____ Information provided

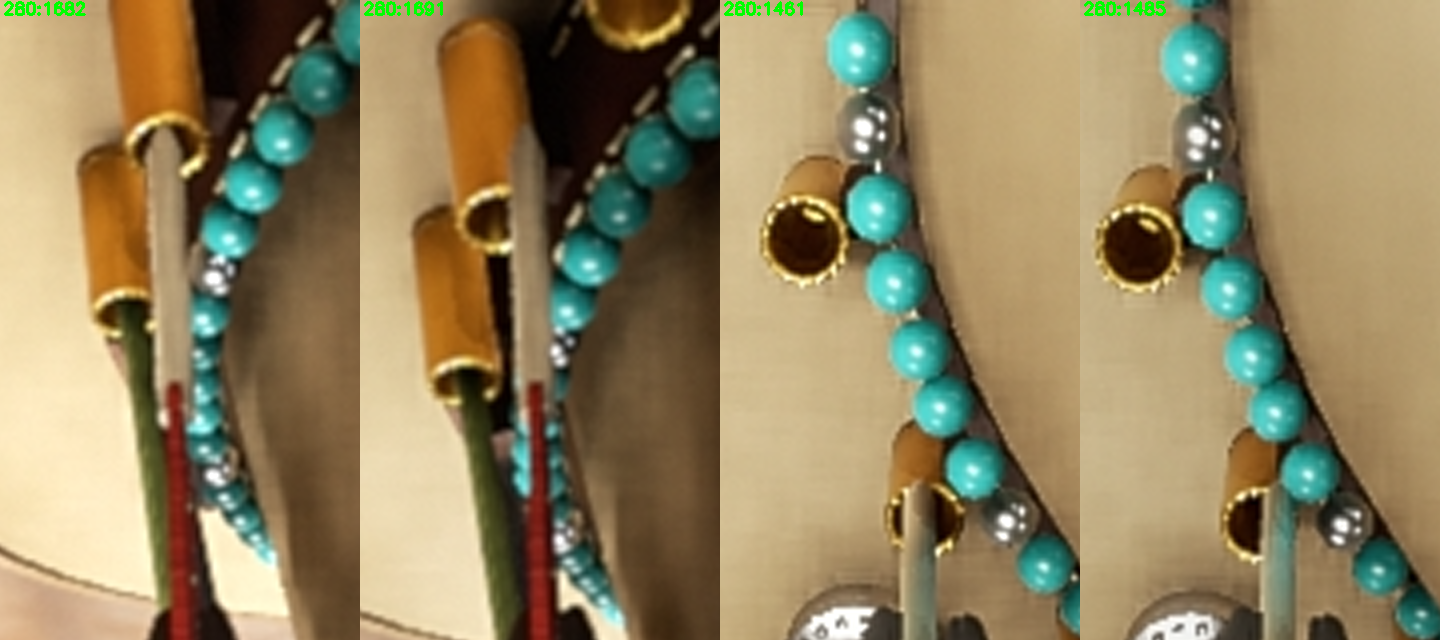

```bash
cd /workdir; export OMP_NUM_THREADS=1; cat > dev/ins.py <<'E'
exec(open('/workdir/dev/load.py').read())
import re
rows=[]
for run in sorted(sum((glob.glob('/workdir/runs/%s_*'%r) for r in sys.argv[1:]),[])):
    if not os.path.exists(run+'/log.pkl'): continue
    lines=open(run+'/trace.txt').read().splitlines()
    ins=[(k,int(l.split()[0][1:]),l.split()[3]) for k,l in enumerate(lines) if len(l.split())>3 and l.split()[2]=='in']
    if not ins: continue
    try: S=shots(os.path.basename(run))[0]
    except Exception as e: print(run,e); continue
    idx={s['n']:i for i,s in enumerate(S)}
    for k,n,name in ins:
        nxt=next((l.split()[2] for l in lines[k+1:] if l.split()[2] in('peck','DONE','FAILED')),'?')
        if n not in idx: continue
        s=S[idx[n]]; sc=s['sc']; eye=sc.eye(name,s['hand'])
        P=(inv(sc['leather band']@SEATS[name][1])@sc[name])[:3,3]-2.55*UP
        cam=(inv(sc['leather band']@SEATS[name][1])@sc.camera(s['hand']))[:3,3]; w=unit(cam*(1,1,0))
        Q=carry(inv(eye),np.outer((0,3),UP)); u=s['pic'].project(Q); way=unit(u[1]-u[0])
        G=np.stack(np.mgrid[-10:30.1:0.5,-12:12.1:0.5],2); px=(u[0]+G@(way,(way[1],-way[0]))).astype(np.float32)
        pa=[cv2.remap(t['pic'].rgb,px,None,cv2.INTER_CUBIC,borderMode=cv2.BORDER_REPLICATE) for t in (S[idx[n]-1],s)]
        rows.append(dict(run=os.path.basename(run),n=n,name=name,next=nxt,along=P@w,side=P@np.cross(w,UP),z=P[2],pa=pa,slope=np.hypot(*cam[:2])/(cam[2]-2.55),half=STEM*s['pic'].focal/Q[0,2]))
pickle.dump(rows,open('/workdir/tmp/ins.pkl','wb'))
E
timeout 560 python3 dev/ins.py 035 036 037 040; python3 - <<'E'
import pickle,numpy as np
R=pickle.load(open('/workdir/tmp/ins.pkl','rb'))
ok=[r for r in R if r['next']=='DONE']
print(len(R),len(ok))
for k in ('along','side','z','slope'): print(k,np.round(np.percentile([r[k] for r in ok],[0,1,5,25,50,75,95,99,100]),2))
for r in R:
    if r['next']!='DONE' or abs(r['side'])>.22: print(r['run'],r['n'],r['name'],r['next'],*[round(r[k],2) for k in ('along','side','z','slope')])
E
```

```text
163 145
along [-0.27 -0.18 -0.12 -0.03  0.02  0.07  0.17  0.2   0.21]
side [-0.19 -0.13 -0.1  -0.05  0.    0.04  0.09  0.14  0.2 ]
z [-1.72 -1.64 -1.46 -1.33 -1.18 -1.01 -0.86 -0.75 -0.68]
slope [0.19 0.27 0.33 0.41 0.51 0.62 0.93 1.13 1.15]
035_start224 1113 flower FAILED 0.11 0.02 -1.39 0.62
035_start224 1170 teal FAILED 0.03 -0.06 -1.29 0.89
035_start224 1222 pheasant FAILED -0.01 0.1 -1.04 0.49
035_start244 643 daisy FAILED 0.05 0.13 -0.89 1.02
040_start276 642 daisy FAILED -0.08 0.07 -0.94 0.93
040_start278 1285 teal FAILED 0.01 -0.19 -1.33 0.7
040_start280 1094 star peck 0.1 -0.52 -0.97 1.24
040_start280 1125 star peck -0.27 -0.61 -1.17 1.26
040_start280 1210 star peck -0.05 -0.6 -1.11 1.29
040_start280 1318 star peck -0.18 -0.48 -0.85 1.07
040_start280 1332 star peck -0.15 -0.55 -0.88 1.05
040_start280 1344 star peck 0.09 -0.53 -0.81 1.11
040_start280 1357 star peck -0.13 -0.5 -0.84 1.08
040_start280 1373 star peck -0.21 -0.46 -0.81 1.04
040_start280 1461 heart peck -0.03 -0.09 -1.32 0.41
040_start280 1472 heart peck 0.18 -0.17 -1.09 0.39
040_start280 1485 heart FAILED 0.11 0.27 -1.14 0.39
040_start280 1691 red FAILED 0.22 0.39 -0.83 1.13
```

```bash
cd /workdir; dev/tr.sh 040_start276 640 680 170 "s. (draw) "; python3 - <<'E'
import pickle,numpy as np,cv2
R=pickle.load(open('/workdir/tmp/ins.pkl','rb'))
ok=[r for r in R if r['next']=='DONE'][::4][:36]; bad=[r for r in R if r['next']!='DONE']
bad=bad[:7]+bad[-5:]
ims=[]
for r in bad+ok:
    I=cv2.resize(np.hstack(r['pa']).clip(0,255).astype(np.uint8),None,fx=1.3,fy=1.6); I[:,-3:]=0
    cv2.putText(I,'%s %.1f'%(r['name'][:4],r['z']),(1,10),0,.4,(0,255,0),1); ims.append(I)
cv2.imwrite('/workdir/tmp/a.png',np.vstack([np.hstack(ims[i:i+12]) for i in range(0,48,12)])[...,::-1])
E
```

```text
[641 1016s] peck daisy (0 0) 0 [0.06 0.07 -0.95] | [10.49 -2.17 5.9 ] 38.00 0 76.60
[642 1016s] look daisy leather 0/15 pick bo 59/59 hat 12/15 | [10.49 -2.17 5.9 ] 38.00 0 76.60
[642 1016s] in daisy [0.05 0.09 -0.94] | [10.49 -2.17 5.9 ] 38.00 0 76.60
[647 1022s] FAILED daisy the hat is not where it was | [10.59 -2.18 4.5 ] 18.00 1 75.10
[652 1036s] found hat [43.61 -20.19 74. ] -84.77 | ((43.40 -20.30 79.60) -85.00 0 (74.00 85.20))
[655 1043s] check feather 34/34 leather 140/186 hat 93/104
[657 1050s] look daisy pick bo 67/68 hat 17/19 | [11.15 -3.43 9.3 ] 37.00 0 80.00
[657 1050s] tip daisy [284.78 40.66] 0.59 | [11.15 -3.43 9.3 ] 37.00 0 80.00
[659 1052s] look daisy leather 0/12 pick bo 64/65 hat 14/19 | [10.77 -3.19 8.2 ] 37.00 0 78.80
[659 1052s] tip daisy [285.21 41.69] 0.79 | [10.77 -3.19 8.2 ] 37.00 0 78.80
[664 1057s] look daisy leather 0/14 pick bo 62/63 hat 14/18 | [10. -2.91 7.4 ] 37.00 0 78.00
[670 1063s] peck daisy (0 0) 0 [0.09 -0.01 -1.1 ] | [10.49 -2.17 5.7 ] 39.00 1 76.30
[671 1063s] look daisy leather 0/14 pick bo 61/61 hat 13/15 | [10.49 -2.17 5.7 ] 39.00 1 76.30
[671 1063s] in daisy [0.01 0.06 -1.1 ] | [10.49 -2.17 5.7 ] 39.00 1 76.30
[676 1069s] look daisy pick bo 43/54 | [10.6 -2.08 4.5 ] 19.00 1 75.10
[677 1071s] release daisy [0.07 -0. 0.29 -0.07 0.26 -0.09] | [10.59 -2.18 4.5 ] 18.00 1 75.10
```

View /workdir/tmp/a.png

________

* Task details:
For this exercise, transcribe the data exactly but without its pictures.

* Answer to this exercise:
```bash
cd /workdir; export OMP_NUM_THREADS=1; cat > dev/ins.py <<'E'
exec(open('/workdir/dev/load.py').read())
import re
rows=[]
for run in sorted(sum((glob.glob('/workdir/runs/%s_*'%r) for r in sys.argv[1:]),[])):
    if not os.path.exists(run+'/log.pkl'): continue
    lines=open(run+'/trace.txt').read().splitlines()
    ins=[(k,int(l.split()[0][1:]),l.split()[3]) for k,l in enumerate(lines) if len(l.split())>3 and l.split()[2]=='in']
    if not ins: continue
    try: S=shots(os.path.basename(run))[0]
    except Exception as e: print(run,e); continue
    idx={s['n']:i for i,s in enumerate(S)}
    for k,n,name in ins:
        nxt=next((l.split()[2] for l in lines[k+1:] if l.split()[2] in('peck','DONE','FAILED')),'?')
        if n not in idx: continue
        s=S[idx[n]]; sc=s['sc']; eye=sc.eye(name,s['hand'])
        P=(inv(sc['leather band']@SEATS[name][1])@sc[name])[:3,3]-2.55*UP
        cam=(inv(sc['leather band']@SEATS[name][1])@sc.camera(s['hand']))[:3,3]; w=unit(cam*(1,1,0))
        Q=carry(inv(eye),np.outer((0,3),UP)); u=s['pic'].project(Q); way=unit(u[1]-u[0])
        G=np.stack(np.mgrid[-10:30.1:0.5,-12:12.1:0.5],2); px=(u[0]+G@(way,(way[1],-way[0]))).astype(np.float32)
        pa=[cv2.remap(t['pic'].rgb,px,None,cv2.INTER_CUBIC,borderMode=cv2.BORDER_REPLICATE) for t in (S[idx[n]-1],s)]
        rows.append(dict(run=os.path.basename(run),n=n,name=name,next=nxt,along=P@w,side=P@np.cross(w,UP),z=P[2],pa=pa,slope=np.hypot(*cam[:2])/(cam[2]-2.55),half=STEM*s['pic'].focal/Q[0,2]))
pickle.dump(rows,open('/workdir/tmp/ins.pkl','wb'))
E
timeout 560 python3 dev/ins.py 035 036 037 040; python3 - <<'E'
import pickle,numpy as np
R=pickle.load(open('/workdir/tmp/ins.pkl','rb'))
ok=[r for r in R if r['next']=='DONE']
print(len(R),len(ok))
for k in ('along','side','z','slope'): print(k,np.round(np.percentile([r[k] for r in ok],[0,1,5,25,50,75,95,99,100]),2))
for r in R:
    if r['next']!='DONE' or abs(r['side'])>.22: print(r['run'],r['n'],r['name'],r['next'],*[round(r[k],2) for k in ('along','side','z','slope')])
E
```

```text
163 145
along [-0.27 -0.18 -0.12 -0.03  0.02  0.07  0.17  0.2   0.21]
side [-0.19 -0.13 -0.1  -0.05  0.    0.04  0.09  0.14  0.2 ]
z [-1.72 -1.64 -1.46 -1.33 -1.18 -1.01 -0.86 -0.75 -0.68]
slope [0.19 0.27 0.33 0.41 0.51 0.62 0.93 1.13 1.15]
035_start224 1113 flower FAILED 0.11 0.02 -1.39 0.62
035_start224 1170 teal FAILED 0.03 -0.06 -1.29 0.89
035_start224 1222 pheasant FAILED -0.01 0.1 -1.04 0.49
035_start244 643 daisy FAILED 0.05 0.13 -0.89 1.02
040_start276 642 daisy FAILED -0.08 0.07 -0.94 0.93
040_start278 1285 teal FAILED 0.01 -0.19 -1.33 0.7
040_start280 1094 star peck 0.1 -0.52 -0.97 1.24
040_start280 1125 star peck -0.27 -0.61 -1.17 1.26
040_start280 1210 star peck -0.05 -0.6 -1.11 1.29
040_start280 1318 star peck -0.18 -0.48 -0.85 1.07
040_start280 1332 star peck -0.15 -0.55 -0.88 1.05
040_start280 1344 star peck 0.09 -0.53 -0.81 1.11
040_start280 1357 star peck -0.13 -0.5 -0.84 1.08
040_start280 1373 star peck -0.21 -0.46 -0.81 1.04
040_start280 1461 heart peck -0.03 -0.09 -1.32 0.41
040_start280 1472 heart peck 0.18 -0.17 -1.09 0.39
040_start280 1485 heart FAILED 0.11 0.27 -1.14 0.39
040_start280 1691 red FAILED 0.22 0.39 -0.83 1.13
```

```bash
cd /workdir; dev/tr.sh 040_start276 640 680 170 "s. (draw) "; python3 - <<'E'
import pickle,numpy as np,cv2
R=pickle.load(open('/workdir/tmp/ins.pkl','rb'))
ok=[r for r in R if r['next']=='DONE'][::4][:36]; bad=[r for r in R if r['next']!='DONE']
bad=bad[:7]+bad[-5:]
ims=[]
for r in bad+ok:
    I=cv2.resize(np.hstack(r['pa']).clip(0,255).astype(np.uint8),None,fx=1.3,fy=1.6); I[:,-3:]=0
    cv2.putText(I,'%s %.1f'%(r['name'][:4],r['z']),(1,10),0,.4,(0,255,0),1); ims.append(I)
cv2.imwrite('/workdir/tmp/a.png',np.vstack([np.hstack(ims[i:i+12]) for i in range(0,48,12)])[...,::-1])
E
```

```text
[641 1016s] peck daisy (0 0) 0 [0.06 0.07 -0.95] | [10.49 -2.17 5.9 ] 38.00 0 76.60
[642 1016s] look daisy leather 0/15 pick bo 59/59 hat 12/15 | [10.49 -2.17 5.9 ] 38.00 0 76.60
[642 1016s] in daisy [0.05 0.09 -0.94] | [10.49 -2.17 5.9 ] 38.00 0 76.60
[647 1022s] FAILED daisy the hat is not where it was | [10.59 -2.18 4.5 ] 18.00 1 75.10
[652 1036s] found hat [43.61 -20.19 74. ] -84.77 | ((43.40 -20.30 79.60) -85.00 0 (74.00 85.20))
[655 1043s] check feather 34/34 leather 140/186 hat 93/104
[657 1050s] look daisy pick bo 67/68 hat 17/19 | [11.15 -3.43 9.3 ] 37.00 0 80.00
[657 1050s] tip daisy [284.78 40.66] 0.59 | [11.15 -3.43 9.3 ] 37.00 0 80.00
[659 1052s] look daisy leather 0/12 pick bo 64/65 hat 14/19 | [10.77 -3.19 8.2 ] 37.00 0 78.80
[659 1052s] tip daisy [285.21 41.69] 0.79 | [10.77 -3.19 8.2 ] 37.00 0 78.80
[664 1057s] look daisy leather 0/14 pick bo 62/63 hat 14/18 | [10. -2.91 7.4 ] 37.00 0 78.00
[670 1063s] peck daisy (0 0) 0 [0.09 -0.01 -1.1 ] | [10.49 -2.17 5.7 ] 39.00 1 76.30
[671 1063s] look daisy leather 0/14 pick bo 61/61 hat 13/15 | [10.49 -2.17 5.7 ] 39.00 1 76.30
[671 1063s] in daisy [0.01 0.06 -1.1 ] | [10.49 -2.17 5.7 ] 39.00 1 76.30
[676 1069s] look daisy pick bo 43/54 | [10.6 -2.08 4.5 ] 19.00 1 75.10
[677 1071s] release daisy [0.07 -0. 0.29 -0.07 0.26 -0.09] | [10.59 -2.18 4.5 ] 18.00 1 75.10
```

View /workdir/tmp/a.png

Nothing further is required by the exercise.